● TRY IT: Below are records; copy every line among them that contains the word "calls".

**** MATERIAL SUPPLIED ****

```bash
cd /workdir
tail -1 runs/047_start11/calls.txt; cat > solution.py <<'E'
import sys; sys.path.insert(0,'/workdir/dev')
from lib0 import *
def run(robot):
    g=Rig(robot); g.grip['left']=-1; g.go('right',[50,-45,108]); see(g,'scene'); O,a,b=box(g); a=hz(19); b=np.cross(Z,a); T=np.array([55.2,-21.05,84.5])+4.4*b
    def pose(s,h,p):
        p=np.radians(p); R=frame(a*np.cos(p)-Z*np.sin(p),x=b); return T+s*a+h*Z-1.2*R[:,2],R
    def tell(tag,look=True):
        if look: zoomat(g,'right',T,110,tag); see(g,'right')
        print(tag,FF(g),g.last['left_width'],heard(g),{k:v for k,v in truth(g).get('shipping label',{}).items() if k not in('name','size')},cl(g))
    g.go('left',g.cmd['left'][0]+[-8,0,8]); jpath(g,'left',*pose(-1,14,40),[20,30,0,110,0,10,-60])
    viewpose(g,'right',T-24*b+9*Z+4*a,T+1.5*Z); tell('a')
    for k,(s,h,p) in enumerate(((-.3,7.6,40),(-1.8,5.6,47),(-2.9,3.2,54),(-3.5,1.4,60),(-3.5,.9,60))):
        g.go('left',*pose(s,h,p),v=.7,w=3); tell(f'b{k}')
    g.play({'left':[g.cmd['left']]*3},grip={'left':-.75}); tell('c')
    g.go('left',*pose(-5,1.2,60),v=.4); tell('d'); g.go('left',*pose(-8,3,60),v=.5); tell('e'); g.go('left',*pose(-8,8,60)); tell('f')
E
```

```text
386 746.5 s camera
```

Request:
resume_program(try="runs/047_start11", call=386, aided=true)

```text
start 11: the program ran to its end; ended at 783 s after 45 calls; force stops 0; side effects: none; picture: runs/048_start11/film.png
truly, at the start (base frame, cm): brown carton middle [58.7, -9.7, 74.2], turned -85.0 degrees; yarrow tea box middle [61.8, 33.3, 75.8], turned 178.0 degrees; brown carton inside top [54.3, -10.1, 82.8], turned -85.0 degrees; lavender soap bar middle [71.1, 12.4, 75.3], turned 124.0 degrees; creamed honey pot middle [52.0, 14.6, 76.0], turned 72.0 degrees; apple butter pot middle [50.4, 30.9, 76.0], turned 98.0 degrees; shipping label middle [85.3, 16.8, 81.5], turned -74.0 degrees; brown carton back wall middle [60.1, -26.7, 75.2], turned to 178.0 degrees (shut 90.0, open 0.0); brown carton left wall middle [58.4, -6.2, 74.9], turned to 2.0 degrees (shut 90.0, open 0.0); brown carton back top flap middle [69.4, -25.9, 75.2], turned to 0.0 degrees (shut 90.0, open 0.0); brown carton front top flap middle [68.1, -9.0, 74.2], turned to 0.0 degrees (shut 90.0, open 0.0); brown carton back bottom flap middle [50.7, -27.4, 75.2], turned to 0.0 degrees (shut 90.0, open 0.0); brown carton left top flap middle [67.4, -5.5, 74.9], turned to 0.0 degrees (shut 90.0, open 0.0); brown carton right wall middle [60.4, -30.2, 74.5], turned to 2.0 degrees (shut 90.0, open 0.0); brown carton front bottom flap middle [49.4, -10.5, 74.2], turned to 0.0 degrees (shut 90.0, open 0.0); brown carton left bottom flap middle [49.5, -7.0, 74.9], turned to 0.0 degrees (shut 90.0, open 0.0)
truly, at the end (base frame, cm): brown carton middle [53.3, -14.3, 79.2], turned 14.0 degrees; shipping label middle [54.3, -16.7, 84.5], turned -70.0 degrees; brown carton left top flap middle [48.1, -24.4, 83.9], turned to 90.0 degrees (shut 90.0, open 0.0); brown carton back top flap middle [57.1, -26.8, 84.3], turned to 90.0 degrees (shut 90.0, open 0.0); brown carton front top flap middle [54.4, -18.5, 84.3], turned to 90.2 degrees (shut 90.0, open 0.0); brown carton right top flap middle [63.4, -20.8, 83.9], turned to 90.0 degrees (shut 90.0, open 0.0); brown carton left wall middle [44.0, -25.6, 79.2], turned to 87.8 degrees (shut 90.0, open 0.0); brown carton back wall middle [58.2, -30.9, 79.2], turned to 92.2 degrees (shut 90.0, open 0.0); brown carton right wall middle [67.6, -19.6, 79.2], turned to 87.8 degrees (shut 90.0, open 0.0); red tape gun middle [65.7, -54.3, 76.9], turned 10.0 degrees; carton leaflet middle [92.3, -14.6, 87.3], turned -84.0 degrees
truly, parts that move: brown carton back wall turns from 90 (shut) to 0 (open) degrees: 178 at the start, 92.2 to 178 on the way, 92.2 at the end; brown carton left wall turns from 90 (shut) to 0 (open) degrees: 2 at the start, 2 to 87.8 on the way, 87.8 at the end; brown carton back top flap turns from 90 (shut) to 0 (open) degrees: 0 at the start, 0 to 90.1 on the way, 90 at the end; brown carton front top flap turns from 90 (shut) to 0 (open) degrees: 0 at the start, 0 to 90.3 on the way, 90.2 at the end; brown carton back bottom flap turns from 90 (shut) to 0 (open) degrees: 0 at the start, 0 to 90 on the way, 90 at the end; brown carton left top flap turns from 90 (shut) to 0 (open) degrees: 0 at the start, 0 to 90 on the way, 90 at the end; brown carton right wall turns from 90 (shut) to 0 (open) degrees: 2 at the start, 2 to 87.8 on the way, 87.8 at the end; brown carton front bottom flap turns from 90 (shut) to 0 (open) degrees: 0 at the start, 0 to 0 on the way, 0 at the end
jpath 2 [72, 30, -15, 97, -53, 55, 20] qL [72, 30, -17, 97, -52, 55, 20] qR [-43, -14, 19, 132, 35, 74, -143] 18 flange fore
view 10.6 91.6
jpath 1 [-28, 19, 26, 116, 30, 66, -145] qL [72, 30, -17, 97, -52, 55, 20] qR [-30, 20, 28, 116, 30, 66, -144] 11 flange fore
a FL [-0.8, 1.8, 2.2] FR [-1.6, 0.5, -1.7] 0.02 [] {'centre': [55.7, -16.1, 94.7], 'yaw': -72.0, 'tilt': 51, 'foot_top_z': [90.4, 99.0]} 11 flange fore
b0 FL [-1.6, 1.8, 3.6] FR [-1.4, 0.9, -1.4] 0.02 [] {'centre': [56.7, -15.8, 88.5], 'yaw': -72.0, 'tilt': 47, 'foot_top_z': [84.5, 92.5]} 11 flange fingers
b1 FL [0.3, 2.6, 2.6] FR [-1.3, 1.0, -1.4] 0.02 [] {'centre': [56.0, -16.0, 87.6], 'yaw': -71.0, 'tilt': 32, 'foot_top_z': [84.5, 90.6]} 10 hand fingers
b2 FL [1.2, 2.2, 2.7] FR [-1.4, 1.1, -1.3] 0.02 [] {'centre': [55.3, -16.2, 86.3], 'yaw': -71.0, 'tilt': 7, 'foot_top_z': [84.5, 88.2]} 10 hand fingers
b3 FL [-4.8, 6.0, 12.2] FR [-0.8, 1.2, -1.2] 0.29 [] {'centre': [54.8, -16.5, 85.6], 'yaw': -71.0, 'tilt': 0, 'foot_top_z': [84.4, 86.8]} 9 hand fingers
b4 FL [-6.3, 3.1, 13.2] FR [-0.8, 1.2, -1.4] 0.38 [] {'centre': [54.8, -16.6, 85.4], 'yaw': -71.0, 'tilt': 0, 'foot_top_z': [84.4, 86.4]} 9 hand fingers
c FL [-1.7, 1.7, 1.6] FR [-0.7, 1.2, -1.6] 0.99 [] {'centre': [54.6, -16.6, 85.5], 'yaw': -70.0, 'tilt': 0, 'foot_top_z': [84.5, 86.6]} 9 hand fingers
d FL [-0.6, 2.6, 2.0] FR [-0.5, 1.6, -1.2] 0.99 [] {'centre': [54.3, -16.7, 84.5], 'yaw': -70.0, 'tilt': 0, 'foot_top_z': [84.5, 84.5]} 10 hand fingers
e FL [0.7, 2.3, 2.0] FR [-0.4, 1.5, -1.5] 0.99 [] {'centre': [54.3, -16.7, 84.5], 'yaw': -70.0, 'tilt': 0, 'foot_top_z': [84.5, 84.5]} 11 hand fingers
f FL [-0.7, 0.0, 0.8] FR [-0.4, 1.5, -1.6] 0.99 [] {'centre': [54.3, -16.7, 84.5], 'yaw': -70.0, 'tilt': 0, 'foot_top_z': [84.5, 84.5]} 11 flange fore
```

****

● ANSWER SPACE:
tail -1 runs/047_start11/calls.txt; cat > solution.py <<'E'
start 11: the program ran to its end; ended at 783 s after 45 calls; force stops 0; side effects: none; picture: runs/048_start11/film.png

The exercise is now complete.